Smarter shuttles for Silicon Valley

The rise of Silicon Valley employee shuttles has been much covered by the press — with some finding solace in the fact that they grant an urban, car-light lifestyle option to formerly office-campus-bound techies. Since these are operated by private employers as an employee courtesy, they’re usually comfortable and sometimes have sophisticated IT backends that make them more demand-responsive than public transit options. A few disappointments, though:

1. They’re not quite the IT revolution we were promised, although that could certainly change. Given that all the users are well-wired (erm, well-wirelessed?) and that origins and destinations are relatively closely clustered together, this is one population that could conceivably pilot a fully demand responsive “smart jitney” system.
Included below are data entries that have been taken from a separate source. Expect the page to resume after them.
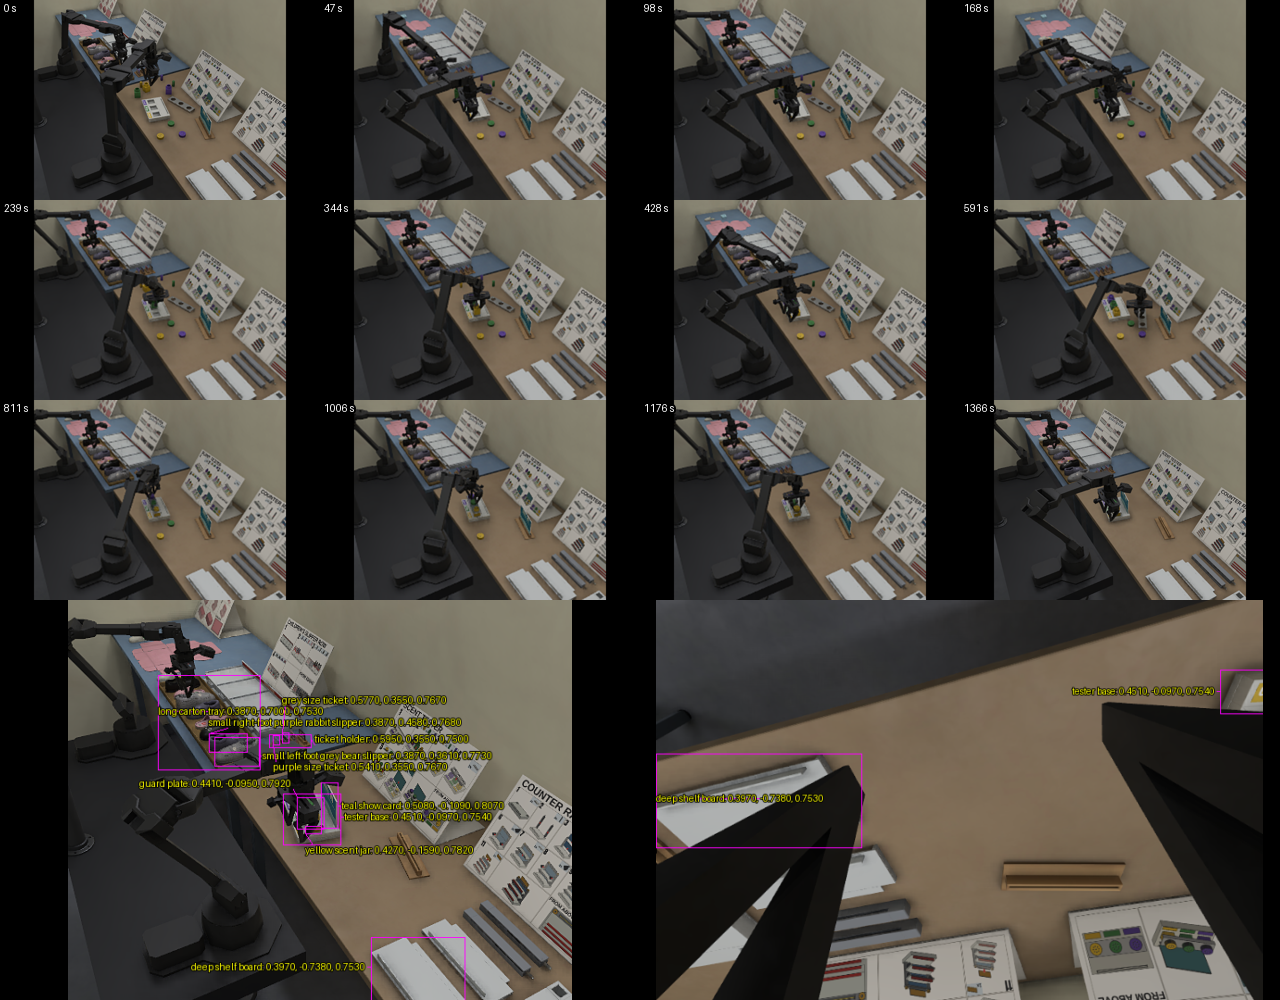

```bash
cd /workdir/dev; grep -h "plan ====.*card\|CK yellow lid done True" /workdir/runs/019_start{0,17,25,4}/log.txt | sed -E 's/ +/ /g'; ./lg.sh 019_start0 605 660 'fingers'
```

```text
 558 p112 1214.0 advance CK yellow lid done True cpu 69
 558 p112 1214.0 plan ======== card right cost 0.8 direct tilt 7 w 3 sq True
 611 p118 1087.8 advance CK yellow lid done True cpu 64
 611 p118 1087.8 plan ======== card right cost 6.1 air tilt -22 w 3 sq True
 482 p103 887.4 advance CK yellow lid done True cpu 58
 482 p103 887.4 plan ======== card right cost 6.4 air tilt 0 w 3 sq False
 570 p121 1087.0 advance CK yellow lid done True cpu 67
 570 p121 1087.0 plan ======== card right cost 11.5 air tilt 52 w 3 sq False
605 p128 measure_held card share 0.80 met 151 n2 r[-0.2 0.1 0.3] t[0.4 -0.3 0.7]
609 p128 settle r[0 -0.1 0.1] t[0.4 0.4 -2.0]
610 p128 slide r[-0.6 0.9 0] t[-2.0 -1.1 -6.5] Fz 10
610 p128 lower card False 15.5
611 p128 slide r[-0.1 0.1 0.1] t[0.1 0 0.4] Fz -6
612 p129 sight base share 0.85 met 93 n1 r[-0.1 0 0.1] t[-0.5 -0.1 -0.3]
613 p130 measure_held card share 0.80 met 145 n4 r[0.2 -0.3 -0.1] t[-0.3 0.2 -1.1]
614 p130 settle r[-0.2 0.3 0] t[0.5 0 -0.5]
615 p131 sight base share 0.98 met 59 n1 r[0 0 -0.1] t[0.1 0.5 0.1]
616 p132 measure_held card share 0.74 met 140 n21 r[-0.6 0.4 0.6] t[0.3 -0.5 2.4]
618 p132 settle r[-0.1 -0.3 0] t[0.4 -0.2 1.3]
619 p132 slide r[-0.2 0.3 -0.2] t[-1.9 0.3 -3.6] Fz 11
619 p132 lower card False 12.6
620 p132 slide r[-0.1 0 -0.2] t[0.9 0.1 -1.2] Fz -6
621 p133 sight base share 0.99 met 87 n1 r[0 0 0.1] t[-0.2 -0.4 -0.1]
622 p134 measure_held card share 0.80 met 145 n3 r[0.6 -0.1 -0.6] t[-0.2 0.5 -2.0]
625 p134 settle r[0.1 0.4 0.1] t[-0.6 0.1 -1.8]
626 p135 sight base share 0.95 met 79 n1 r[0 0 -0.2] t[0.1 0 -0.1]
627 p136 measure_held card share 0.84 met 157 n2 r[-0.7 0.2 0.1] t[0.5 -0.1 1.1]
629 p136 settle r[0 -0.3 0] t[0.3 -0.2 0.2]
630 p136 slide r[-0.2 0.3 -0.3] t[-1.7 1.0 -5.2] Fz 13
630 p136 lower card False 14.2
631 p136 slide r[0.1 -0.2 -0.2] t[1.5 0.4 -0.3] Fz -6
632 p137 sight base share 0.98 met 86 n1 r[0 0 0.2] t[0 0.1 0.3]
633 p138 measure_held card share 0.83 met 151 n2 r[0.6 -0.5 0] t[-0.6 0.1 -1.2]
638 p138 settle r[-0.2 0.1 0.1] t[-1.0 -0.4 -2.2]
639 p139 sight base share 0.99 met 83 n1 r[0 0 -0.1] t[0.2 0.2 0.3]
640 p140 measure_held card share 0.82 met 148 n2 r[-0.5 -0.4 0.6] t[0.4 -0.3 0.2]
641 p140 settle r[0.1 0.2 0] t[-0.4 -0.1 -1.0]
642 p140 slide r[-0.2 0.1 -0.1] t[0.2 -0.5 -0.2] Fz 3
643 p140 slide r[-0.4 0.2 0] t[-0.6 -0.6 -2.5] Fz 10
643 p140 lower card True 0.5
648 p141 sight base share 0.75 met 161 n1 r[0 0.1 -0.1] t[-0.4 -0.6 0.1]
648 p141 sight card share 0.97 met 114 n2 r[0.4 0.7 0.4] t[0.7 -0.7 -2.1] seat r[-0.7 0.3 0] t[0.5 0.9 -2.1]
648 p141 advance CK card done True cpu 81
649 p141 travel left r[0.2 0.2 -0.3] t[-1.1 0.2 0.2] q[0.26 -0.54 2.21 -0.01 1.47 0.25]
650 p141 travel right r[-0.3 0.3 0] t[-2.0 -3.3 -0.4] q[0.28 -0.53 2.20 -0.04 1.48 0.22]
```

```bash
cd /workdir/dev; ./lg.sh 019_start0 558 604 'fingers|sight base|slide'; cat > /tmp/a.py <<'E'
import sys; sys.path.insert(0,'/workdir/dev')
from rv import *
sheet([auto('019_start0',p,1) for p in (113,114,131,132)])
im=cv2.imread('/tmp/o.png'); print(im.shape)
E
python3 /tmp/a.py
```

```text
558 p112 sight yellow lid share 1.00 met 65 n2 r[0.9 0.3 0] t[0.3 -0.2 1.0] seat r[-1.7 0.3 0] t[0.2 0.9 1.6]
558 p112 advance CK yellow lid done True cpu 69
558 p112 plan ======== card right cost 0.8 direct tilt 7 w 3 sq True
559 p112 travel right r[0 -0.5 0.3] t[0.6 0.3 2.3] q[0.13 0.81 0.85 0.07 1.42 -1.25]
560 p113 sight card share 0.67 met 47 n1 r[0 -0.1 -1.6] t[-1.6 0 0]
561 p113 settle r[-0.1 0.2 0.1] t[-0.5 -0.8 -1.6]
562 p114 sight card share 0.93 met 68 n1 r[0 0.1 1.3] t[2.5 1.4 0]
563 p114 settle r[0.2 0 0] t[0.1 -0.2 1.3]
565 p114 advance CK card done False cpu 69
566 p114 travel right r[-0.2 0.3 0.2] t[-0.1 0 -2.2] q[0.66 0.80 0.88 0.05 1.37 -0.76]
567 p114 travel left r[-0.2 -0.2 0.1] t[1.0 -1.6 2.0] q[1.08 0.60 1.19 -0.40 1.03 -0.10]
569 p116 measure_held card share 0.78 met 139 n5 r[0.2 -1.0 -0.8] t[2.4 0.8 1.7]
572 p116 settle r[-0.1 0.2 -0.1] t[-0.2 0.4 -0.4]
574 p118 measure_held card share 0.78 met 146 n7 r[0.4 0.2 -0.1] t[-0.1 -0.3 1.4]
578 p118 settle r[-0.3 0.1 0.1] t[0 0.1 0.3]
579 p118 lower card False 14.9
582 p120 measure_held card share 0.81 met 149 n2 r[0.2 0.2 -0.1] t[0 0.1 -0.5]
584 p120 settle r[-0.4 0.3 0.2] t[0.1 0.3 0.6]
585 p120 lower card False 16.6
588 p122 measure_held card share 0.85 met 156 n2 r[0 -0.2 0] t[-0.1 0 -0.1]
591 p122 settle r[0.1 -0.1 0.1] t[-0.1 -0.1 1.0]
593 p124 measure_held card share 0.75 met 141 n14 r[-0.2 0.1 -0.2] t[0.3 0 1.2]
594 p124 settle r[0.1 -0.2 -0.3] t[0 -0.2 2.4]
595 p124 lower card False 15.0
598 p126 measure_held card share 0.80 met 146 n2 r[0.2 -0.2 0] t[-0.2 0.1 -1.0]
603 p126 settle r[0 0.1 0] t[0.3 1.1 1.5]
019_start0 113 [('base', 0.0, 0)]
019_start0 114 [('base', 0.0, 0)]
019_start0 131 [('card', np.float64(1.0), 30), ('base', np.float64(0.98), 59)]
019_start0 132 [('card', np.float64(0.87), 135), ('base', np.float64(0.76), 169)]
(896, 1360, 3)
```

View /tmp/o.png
Yet instead, fixed route buses (and all the wasted capacity they entail, especially with each company offering its own service) appear to be what even the savviest of techies are comfortable with.
2. The shuttles add even more layers of complexity to what’s already a mind-bendingly complicated transit network. I’m the sort of guy who loves figuring out puzzles, and again IT can do a lot to help sort out complex equations like “getting from A to B” — but Bay Area 511 already has to keep track of 41 different transit agencies. I remember one afternoon excursion, with two destinations, which sent me on six different agencies’ vehicles — each with different fares, transfer policies, hours of operation, whatever.
3. Their emergence really points up the failure of the last-mile solutions, in SF and particularly in the Valley. Muni is a poor crosstown solution to get to CalTrain, whose corridor is not particularly close to many trip origins. And in the Valley, auto-oriented development patterns make that last mile utterly impossible. It’s telling that (just to choose one example from biotech) Genentech’s South San Francisco facility is hidden in an office park 4000′ from a CalTrain commuter rail station, while its Cambridge University Park facility is a pleasant 1000′ walk from an MBTA rapid transit line.

In short: Silicon Valley needs to grow up at some point. Perhaps nowhere else in America is there a more clearly demonstrated need for transit-oriented development.